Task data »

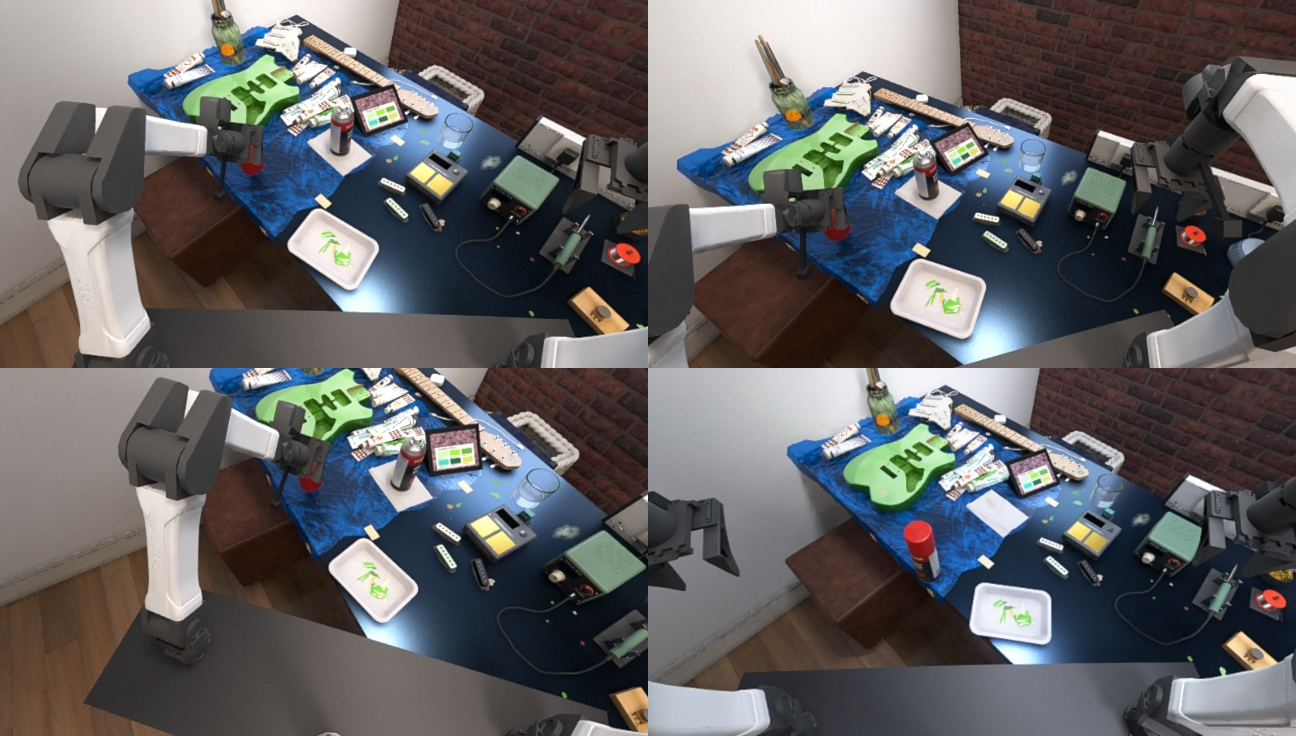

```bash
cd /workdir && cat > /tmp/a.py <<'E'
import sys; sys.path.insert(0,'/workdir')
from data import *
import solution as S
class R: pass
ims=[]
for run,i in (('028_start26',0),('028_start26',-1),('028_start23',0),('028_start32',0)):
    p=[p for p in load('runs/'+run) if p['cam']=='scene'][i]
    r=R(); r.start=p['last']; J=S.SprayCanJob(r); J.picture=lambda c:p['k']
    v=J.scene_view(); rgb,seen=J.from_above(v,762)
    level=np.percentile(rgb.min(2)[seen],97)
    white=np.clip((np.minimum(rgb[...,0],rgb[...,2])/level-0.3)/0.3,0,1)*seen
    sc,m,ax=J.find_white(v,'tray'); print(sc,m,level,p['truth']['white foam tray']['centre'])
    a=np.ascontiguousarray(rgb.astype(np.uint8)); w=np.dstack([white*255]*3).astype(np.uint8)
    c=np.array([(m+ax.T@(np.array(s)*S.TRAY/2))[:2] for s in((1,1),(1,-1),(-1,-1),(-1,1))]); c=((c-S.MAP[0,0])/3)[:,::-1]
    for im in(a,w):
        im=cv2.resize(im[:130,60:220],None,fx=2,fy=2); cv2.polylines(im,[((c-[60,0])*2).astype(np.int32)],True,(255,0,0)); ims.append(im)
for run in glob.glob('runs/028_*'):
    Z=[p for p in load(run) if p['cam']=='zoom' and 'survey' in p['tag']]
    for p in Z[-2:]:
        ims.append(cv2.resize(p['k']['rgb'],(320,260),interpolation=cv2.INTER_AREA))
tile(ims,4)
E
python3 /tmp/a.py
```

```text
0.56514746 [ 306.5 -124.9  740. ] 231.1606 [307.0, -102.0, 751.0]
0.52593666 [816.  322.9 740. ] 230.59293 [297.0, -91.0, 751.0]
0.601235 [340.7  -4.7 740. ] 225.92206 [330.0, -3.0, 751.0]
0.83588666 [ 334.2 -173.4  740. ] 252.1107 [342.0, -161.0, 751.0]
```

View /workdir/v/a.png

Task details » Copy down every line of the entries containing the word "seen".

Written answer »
    v=J.scene_view(); rgb,seen=J.from_above(v,762)
    level=np.percentile(rgb.min(2)[seen],97)
    white=np.clip((np.minimum(rgb[...,0],rgb[...,2])/level-0.3)/0.3,0,1)*seen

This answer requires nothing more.